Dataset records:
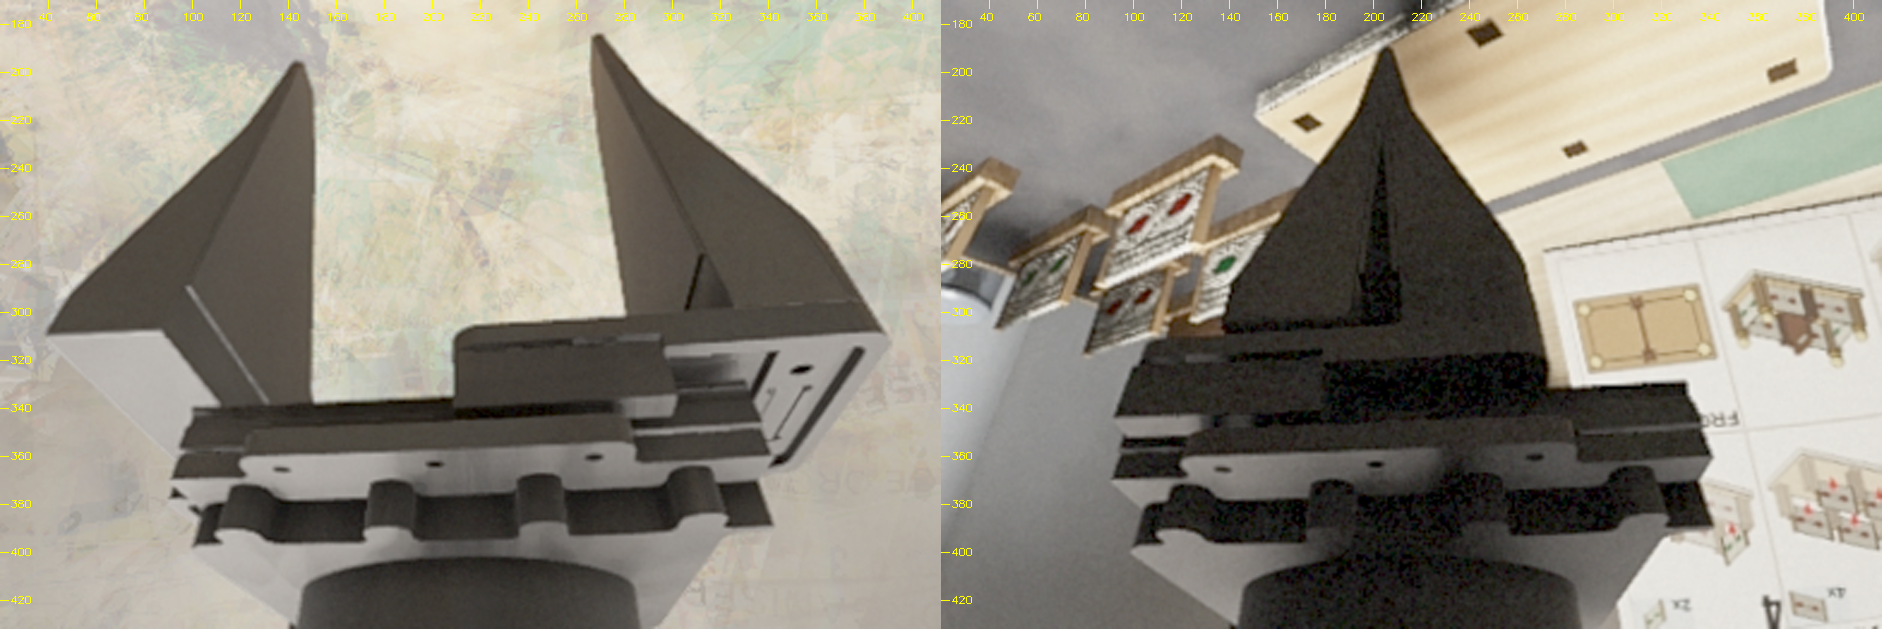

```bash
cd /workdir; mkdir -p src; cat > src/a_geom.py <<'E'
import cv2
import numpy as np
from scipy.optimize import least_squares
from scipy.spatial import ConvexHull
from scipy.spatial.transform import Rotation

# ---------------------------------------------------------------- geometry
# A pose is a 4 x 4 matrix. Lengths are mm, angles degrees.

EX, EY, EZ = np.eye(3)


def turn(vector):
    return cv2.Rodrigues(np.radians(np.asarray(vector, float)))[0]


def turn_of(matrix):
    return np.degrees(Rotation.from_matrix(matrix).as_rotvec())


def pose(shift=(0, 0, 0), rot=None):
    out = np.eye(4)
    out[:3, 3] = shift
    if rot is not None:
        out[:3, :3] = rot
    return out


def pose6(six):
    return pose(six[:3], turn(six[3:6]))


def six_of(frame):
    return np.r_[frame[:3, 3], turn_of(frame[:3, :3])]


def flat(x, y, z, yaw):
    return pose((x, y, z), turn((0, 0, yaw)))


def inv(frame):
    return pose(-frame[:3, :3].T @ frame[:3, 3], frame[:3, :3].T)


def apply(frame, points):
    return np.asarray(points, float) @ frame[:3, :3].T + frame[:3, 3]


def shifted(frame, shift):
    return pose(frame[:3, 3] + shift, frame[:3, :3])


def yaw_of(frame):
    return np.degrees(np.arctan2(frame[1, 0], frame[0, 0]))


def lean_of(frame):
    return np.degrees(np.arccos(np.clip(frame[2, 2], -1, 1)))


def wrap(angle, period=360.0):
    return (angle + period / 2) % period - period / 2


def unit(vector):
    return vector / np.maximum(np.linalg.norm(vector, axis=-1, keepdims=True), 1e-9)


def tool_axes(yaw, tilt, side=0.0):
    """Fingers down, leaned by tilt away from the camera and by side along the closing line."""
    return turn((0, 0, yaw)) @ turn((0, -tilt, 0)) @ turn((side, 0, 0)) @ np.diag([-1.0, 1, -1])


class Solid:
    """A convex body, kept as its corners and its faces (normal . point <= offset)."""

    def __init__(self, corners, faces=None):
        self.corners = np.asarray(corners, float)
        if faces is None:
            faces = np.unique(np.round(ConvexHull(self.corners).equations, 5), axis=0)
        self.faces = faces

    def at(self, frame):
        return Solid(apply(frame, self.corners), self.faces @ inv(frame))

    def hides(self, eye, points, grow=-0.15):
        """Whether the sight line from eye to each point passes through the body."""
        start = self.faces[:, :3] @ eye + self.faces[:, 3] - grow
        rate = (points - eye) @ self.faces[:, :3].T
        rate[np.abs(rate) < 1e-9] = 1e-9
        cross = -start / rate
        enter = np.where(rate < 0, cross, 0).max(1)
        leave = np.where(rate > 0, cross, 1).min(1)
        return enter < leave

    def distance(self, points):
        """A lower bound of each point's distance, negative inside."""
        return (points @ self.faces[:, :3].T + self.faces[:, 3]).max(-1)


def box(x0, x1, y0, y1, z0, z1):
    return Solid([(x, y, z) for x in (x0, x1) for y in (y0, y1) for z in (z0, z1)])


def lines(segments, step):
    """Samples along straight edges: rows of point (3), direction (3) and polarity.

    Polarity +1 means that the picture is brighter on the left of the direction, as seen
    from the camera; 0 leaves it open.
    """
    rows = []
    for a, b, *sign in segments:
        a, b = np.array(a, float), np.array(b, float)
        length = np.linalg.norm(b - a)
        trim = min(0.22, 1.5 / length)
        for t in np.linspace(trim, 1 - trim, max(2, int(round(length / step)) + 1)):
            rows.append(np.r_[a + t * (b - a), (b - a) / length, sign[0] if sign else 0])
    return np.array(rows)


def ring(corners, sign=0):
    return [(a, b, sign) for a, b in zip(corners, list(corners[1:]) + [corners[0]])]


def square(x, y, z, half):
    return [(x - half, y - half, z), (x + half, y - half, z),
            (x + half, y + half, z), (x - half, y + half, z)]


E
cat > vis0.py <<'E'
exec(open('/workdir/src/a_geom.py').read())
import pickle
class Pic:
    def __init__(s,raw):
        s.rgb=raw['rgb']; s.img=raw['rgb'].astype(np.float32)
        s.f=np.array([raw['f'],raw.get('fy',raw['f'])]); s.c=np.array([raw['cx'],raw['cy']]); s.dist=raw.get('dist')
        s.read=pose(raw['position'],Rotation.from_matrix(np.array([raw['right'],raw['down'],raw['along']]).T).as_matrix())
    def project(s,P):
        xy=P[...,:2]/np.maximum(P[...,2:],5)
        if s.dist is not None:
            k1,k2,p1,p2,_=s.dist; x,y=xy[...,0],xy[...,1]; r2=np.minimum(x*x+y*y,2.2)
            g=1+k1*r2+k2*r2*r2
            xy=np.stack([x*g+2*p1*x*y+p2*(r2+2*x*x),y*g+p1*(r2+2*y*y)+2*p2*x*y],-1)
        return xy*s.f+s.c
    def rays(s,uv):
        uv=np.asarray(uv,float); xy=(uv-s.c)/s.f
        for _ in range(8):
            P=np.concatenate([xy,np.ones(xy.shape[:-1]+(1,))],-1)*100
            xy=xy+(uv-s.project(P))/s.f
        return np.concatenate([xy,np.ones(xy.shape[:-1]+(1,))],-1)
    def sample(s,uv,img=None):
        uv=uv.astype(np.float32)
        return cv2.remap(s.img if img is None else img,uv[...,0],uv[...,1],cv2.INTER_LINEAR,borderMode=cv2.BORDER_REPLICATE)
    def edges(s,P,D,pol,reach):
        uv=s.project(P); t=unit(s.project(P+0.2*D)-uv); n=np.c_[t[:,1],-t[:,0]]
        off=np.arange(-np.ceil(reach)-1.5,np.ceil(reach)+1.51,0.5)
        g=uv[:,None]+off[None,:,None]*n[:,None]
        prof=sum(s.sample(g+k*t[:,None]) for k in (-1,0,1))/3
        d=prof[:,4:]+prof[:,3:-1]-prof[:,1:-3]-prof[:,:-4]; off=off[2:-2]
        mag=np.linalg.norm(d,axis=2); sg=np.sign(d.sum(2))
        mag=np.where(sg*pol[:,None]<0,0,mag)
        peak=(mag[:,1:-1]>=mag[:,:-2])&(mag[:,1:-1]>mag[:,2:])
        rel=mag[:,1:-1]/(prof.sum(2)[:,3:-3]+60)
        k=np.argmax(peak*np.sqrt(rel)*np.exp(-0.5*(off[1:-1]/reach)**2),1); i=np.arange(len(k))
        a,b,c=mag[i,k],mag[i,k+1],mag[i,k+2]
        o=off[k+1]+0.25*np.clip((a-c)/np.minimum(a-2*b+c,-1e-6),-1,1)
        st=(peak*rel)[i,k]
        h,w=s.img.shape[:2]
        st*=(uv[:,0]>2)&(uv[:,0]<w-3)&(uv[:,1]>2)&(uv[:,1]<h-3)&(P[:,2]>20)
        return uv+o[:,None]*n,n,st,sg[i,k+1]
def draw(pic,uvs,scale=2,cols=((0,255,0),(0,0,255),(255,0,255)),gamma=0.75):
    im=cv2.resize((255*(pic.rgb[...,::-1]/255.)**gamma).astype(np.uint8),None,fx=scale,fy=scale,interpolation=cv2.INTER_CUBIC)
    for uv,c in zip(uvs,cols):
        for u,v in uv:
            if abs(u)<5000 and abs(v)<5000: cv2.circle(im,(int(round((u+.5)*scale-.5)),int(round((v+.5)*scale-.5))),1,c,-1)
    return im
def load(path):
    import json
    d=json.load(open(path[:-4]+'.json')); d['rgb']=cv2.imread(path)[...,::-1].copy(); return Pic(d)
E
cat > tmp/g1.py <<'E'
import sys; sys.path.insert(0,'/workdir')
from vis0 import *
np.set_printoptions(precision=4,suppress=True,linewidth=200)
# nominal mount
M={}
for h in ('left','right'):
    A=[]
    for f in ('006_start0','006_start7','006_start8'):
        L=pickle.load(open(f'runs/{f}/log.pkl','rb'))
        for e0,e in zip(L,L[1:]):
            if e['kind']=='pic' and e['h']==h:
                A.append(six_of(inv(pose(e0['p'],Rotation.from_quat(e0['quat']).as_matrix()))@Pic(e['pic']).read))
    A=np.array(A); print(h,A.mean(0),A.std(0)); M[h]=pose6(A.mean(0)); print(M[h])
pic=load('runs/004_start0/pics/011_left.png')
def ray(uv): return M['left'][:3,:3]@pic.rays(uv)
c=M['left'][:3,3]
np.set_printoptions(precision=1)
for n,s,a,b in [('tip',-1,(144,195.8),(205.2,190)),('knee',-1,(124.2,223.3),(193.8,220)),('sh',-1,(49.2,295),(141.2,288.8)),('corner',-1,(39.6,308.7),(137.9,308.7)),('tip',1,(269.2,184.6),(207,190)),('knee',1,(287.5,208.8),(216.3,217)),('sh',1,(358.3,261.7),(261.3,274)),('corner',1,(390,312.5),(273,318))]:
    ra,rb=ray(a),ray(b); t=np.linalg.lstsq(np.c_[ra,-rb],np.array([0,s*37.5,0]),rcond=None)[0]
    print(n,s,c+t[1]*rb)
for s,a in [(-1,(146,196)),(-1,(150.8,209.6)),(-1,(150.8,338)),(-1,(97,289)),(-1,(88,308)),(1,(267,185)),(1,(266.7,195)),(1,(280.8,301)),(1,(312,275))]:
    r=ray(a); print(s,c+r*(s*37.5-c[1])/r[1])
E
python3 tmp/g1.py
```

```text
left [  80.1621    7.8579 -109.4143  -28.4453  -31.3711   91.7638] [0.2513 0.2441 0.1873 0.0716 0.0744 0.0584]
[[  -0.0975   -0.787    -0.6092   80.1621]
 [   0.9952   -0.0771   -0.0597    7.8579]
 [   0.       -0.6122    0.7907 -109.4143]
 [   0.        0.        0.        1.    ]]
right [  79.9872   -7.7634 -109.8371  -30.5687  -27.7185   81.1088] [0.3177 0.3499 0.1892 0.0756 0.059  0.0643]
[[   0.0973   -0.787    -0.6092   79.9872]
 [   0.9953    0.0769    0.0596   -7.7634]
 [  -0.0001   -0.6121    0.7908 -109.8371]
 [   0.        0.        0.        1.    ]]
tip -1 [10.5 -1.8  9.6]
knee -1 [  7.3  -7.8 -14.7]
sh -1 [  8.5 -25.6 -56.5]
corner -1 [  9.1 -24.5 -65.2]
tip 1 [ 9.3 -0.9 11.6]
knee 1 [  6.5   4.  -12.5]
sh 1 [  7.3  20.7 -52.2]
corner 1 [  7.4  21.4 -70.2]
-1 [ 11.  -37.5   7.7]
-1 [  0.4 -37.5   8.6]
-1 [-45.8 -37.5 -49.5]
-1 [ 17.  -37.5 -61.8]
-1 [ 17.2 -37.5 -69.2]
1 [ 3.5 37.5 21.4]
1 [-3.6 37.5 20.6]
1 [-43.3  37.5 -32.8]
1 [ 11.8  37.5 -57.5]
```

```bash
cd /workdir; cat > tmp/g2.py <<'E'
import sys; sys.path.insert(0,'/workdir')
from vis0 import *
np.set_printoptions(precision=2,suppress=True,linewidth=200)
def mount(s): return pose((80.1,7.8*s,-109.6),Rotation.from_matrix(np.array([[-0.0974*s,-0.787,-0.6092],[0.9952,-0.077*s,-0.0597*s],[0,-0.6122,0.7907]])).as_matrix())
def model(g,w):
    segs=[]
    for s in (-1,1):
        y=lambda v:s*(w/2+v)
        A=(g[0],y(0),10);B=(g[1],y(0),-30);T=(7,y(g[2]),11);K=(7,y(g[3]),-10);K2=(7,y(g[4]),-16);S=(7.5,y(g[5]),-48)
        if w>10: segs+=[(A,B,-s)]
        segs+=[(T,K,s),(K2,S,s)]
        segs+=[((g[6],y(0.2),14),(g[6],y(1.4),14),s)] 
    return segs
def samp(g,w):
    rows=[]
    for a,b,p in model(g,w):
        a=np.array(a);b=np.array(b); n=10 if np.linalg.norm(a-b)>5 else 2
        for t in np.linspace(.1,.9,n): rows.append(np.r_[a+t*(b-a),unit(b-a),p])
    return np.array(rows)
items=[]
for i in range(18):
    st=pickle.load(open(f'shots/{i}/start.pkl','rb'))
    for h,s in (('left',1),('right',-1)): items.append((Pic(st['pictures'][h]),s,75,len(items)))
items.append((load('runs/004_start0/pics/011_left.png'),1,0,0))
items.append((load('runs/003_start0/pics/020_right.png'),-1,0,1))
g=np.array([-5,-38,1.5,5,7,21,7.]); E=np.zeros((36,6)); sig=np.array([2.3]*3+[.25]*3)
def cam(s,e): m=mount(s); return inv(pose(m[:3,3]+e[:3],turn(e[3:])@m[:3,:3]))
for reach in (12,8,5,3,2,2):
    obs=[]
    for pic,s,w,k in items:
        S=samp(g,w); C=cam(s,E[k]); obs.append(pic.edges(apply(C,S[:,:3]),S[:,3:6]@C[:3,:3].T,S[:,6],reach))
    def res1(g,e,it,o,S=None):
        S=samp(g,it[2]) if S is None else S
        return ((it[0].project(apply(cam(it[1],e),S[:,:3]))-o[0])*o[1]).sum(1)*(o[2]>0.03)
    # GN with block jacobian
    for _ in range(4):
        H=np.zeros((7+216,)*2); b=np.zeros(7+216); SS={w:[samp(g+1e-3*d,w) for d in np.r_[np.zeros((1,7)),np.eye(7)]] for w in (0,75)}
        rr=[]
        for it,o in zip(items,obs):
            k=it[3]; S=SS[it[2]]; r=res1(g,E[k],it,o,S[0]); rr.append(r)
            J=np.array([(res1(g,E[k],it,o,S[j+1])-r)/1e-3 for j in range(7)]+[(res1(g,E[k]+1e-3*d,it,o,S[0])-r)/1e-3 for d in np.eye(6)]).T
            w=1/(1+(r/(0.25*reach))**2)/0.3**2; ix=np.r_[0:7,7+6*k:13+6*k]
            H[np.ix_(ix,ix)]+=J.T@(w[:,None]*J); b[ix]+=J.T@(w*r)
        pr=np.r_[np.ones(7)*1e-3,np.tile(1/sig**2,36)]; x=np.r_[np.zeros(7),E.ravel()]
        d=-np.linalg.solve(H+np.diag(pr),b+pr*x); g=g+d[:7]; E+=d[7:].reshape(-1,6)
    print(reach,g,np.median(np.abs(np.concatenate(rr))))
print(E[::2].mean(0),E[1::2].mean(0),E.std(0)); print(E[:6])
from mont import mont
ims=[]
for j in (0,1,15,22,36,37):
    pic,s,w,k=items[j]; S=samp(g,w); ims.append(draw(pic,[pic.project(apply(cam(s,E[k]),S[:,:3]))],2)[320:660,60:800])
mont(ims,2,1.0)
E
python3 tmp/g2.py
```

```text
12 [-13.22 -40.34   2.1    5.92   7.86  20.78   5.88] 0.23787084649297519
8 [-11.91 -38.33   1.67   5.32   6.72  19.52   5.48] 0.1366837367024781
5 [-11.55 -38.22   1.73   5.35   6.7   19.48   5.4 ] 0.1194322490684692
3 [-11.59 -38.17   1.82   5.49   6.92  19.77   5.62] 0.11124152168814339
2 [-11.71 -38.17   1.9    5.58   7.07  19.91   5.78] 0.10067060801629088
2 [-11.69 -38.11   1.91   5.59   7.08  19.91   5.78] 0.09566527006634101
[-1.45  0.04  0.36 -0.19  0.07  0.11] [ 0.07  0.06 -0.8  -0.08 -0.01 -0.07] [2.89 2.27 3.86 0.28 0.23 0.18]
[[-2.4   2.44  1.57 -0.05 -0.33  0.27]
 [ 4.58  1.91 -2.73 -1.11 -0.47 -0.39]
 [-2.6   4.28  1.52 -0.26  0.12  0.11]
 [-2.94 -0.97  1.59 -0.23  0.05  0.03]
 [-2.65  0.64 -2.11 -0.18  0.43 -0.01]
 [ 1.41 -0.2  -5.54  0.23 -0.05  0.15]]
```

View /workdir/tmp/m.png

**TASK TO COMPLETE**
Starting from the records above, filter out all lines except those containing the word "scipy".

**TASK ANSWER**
from scipy.optimize import least_squares
from scipy.spatial import ConvexHull
from scipy.spatial.transform import Rotation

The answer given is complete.